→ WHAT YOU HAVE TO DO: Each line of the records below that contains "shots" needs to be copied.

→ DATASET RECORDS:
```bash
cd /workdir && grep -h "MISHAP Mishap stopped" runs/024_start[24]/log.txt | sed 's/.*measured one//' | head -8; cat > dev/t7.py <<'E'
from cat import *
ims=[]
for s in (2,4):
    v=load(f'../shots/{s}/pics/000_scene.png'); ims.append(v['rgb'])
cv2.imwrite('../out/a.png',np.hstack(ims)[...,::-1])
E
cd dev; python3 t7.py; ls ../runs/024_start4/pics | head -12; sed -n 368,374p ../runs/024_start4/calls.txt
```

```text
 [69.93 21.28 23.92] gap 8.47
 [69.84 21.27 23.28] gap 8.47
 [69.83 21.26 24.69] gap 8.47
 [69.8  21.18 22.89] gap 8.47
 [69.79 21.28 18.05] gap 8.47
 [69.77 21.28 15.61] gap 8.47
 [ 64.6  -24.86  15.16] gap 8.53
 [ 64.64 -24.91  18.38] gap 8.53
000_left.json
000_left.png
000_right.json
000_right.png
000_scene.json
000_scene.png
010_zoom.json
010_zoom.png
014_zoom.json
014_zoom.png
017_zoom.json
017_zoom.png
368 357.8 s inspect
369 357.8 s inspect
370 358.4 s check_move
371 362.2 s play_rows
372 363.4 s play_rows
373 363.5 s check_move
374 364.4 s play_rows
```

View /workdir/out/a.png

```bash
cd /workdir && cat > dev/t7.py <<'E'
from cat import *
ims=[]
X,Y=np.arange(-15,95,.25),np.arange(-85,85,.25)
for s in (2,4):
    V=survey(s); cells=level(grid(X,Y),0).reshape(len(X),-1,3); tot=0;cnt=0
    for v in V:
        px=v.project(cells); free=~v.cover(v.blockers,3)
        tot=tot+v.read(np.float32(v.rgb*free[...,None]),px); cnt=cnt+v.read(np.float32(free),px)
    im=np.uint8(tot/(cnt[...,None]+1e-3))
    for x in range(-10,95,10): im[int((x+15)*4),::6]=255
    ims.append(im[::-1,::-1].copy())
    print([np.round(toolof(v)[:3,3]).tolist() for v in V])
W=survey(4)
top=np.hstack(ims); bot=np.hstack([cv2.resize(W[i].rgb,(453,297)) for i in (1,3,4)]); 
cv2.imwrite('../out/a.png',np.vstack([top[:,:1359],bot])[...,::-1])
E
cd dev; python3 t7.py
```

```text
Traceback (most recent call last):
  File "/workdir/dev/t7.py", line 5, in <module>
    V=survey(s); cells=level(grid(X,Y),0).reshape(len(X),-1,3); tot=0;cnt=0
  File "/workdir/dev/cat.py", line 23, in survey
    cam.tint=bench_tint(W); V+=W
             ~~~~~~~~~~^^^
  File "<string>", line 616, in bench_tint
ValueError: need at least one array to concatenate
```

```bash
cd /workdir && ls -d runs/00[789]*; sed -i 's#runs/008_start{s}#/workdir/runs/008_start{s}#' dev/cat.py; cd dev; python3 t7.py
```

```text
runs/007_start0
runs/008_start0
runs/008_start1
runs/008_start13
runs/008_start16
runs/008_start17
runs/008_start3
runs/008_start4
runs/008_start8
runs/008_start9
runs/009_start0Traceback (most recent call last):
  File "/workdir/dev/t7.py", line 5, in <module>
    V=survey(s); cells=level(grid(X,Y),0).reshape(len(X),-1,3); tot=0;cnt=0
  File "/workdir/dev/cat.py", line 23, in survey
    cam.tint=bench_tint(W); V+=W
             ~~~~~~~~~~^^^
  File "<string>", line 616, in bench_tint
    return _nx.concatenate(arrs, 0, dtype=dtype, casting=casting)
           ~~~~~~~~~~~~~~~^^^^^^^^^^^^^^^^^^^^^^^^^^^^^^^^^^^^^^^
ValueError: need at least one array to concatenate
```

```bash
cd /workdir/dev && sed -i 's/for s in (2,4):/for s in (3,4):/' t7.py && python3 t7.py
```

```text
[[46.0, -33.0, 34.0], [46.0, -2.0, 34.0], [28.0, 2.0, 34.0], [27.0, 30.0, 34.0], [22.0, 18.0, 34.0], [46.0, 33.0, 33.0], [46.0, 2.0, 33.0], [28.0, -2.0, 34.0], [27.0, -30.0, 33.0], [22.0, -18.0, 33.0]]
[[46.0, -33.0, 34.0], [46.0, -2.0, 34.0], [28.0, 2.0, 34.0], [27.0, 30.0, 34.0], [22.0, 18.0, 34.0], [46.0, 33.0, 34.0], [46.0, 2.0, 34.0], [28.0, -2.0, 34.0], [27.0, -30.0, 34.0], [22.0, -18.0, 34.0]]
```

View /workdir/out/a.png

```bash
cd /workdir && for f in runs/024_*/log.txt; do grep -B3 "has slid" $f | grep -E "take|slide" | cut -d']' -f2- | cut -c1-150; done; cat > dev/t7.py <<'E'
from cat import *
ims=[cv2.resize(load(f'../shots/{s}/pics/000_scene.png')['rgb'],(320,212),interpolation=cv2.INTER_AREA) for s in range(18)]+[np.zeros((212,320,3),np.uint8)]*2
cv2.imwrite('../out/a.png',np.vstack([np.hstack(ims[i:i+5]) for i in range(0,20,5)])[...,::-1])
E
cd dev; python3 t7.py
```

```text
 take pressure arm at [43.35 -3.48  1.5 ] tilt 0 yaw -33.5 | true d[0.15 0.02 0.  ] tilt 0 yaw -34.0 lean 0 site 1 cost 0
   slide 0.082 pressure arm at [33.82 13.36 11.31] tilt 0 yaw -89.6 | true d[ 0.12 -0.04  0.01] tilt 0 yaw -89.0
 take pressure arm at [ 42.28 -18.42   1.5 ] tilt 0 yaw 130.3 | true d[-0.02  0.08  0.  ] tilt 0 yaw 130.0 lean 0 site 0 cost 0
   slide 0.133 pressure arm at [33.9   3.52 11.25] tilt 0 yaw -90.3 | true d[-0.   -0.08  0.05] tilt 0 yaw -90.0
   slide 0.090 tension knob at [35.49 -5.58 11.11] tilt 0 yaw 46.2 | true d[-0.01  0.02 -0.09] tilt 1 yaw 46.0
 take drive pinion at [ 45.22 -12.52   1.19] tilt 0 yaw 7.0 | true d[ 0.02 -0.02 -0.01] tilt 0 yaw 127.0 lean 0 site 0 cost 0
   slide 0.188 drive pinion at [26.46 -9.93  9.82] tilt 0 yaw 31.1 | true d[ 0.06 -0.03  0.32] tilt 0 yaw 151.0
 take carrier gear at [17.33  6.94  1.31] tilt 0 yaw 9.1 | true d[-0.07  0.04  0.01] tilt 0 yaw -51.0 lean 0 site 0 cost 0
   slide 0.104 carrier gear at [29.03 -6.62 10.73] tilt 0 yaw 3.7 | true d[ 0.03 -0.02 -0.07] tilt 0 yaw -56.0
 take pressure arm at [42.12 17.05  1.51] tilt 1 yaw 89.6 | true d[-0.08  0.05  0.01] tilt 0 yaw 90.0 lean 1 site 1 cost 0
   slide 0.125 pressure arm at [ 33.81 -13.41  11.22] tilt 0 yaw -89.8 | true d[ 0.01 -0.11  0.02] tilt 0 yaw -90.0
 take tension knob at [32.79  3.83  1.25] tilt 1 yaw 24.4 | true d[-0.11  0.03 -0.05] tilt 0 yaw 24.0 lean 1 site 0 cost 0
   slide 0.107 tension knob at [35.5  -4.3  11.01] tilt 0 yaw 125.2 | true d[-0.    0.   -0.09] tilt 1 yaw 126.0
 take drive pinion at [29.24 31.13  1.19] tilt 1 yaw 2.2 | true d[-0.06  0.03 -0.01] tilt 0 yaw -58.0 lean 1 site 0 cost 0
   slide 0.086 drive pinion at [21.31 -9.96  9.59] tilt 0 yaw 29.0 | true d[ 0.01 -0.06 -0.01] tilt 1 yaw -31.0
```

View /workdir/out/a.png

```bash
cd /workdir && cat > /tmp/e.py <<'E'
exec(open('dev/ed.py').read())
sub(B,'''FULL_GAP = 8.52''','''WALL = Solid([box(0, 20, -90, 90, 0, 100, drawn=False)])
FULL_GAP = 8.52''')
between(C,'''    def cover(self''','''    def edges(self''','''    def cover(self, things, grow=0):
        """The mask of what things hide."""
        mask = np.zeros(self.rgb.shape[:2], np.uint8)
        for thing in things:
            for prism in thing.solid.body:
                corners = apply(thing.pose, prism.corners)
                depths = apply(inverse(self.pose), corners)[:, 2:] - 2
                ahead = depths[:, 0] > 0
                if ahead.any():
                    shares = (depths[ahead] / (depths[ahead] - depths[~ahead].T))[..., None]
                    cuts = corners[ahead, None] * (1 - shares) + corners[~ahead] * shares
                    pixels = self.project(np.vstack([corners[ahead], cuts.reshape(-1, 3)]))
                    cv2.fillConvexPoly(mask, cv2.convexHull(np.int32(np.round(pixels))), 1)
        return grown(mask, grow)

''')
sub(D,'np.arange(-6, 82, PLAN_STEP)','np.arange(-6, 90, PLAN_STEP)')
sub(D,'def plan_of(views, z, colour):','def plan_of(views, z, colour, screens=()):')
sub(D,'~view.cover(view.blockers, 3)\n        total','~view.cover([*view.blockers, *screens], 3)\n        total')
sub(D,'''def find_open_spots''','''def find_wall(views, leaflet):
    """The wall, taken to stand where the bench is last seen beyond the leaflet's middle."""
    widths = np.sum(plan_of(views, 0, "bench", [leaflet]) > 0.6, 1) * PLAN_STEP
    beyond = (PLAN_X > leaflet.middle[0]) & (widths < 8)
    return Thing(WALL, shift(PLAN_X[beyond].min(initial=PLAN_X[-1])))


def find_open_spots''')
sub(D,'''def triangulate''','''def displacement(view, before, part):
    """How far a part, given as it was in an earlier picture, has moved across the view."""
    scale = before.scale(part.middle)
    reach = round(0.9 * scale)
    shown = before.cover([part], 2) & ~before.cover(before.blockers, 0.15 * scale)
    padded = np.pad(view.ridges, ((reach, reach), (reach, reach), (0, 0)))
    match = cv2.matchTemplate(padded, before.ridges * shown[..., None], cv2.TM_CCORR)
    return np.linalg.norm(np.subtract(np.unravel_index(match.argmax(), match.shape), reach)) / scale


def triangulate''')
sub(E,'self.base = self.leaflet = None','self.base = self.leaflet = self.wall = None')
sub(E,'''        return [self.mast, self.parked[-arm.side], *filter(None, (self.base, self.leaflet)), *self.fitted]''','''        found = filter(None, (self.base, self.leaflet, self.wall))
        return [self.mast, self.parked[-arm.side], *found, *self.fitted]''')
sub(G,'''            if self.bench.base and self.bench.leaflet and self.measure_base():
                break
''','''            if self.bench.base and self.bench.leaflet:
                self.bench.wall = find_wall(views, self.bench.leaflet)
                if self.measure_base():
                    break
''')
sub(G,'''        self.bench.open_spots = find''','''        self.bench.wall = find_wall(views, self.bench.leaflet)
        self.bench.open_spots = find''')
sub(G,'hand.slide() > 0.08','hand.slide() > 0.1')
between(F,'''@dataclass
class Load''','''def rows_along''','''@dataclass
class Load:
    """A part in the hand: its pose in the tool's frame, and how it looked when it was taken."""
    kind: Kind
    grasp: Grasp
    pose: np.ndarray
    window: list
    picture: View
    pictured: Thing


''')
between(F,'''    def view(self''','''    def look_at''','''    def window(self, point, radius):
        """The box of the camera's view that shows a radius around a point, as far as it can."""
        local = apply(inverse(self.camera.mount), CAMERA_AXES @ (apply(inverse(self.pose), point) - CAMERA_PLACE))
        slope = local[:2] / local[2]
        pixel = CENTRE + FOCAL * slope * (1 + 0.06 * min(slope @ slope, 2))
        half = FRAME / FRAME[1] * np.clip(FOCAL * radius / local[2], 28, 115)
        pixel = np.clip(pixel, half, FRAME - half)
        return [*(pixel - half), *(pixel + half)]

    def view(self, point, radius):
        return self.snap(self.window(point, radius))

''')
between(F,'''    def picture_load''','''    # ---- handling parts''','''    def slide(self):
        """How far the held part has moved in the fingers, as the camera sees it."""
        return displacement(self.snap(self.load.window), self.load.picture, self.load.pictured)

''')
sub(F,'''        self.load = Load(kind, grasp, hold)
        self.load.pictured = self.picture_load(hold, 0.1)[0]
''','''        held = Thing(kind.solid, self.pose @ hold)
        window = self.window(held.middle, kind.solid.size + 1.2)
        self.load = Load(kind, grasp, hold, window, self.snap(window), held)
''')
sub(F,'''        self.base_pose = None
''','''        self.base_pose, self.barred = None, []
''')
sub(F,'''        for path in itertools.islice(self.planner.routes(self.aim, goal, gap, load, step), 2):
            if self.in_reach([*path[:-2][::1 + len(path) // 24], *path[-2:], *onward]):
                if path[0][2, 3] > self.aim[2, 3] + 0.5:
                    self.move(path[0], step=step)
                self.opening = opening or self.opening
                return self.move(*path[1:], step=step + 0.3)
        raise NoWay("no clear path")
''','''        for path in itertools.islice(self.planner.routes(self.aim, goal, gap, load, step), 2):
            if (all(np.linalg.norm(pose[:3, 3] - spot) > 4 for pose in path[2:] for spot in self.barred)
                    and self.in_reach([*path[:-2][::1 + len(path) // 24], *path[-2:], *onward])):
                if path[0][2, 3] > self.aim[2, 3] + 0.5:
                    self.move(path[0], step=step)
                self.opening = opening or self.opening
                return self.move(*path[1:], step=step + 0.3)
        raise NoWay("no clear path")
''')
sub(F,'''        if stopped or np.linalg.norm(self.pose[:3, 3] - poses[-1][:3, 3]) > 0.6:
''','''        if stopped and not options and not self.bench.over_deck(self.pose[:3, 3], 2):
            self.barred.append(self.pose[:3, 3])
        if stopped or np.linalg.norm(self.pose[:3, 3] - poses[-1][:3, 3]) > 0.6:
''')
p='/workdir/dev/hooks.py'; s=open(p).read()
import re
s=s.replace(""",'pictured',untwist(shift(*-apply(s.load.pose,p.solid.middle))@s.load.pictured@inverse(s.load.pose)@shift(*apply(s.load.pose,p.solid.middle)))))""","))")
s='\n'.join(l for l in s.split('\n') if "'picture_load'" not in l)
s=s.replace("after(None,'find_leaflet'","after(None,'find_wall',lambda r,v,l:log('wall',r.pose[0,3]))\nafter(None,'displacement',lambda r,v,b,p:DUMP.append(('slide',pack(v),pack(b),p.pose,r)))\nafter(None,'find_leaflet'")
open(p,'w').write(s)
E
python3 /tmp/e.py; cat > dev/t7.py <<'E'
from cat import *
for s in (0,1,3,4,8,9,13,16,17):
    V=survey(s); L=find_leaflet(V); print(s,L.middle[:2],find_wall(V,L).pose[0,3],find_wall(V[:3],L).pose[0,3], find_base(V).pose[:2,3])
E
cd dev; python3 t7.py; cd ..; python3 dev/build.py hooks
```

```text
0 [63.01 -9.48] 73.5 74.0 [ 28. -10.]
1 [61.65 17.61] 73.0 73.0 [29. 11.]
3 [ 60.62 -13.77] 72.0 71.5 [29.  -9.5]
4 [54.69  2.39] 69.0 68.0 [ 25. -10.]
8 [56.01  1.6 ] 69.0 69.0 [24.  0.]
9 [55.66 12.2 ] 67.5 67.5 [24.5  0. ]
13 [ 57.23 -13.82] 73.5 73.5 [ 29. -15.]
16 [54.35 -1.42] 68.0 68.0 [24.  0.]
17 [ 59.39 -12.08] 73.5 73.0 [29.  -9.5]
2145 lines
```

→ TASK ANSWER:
    v=load(f'../shots/{s}/pics/000_scene.png'); ims.append(v['rgb'])
ims=[cv2.resize(load(f'../shots/{s}/pics/000_scene.png')['rgb'],(320,212),interpolation=cv2.INTER_AREA) for s in range(18)]+[np.zeros((212,320,3),np.uint8)]*2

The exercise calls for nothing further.